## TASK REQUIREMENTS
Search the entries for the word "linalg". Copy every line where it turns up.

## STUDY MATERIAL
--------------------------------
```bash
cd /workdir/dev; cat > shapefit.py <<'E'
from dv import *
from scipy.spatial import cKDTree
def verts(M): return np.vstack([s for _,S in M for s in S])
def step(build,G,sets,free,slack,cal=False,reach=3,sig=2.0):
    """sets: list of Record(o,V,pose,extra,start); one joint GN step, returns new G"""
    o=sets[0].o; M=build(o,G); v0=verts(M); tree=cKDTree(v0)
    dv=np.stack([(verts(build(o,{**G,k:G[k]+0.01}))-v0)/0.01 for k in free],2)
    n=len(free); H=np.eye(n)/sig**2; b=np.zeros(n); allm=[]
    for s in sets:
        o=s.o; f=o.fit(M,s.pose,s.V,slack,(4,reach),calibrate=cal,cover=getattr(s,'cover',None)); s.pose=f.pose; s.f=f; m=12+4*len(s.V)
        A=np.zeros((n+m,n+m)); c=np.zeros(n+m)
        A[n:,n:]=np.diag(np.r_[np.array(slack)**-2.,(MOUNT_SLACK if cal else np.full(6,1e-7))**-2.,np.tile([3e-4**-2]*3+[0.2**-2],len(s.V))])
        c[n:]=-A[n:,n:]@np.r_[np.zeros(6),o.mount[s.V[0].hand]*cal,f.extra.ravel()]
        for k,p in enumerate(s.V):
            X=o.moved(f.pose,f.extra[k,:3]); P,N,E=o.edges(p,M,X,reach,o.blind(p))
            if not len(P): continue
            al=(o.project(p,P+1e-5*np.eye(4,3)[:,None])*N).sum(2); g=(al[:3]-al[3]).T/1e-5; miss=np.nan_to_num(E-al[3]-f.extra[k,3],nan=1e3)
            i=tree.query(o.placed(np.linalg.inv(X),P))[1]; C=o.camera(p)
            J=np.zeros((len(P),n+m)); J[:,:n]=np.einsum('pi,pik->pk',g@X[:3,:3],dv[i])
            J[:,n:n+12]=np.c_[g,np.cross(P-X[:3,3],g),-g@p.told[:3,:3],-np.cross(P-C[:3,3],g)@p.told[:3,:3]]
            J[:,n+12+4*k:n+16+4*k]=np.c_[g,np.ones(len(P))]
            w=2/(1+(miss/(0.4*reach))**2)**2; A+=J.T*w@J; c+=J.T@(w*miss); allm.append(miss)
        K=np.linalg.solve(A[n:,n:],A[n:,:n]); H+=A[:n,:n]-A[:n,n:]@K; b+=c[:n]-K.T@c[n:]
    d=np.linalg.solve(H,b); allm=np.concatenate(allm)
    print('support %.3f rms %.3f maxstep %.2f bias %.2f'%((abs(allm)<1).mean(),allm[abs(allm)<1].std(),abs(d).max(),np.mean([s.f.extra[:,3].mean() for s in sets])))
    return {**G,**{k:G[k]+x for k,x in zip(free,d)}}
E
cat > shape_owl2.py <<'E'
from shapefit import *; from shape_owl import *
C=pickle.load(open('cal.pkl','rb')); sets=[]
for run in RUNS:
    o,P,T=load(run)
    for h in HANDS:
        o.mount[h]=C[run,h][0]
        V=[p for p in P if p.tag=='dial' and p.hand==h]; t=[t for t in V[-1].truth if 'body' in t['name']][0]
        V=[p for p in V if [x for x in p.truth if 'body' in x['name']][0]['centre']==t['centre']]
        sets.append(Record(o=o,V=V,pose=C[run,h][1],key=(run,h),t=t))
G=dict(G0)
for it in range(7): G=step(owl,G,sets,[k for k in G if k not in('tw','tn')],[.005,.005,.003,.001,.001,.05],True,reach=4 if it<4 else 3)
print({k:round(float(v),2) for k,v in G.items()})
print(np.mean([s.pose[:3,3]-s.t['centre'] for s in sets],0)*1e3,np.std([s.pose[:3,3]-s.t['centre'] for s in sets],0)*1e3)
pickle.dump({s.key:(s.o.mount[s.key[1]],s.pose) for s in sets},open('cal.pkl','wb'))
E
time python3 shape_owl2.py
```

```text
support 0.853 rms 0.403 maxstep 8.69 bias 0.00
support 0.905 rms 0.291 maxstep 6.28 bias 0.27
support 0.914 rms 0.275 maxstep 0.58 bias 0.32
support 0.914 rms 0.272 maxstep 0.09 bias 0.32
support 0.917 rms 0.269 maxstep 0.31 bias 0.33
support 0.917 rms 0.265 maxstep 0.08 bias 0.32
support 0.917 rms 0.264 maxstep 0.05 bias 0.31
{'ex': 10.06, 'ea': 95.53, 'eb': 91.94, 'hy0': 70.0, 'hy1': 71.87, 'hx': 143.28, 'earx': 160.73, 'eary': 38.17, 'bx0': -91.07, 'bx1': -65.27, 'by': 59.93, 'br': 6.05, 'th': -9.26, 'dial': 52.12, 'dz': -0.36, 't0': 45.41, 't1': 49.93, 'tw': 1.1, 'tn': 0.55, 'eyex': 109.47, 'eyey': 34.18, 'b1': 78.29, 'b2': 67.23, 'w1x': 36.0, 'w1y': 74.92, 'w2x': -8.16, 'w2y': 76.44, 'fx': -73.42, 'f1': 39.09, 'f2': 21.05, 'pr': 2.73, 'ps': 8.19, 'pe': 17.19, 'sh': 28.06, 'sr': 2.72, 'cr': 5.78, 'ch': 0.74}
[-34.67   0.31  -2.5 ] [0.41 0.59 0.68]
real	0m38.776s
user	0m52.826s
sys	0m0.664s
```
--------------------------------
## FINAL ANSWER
            i=tree.query(o.placed(np.linalg.inv(X),P))[1]; C=o.camera(p)
        K=np.linalg.solve(A[n:,n:],A[n:,:n]); H+=A[:n,:n]-A[:n,n:]@K; b+=c[:n]-K.T@c[n:]
    d=np.linalg.solve(H,b); allm=np.concatenate(allm)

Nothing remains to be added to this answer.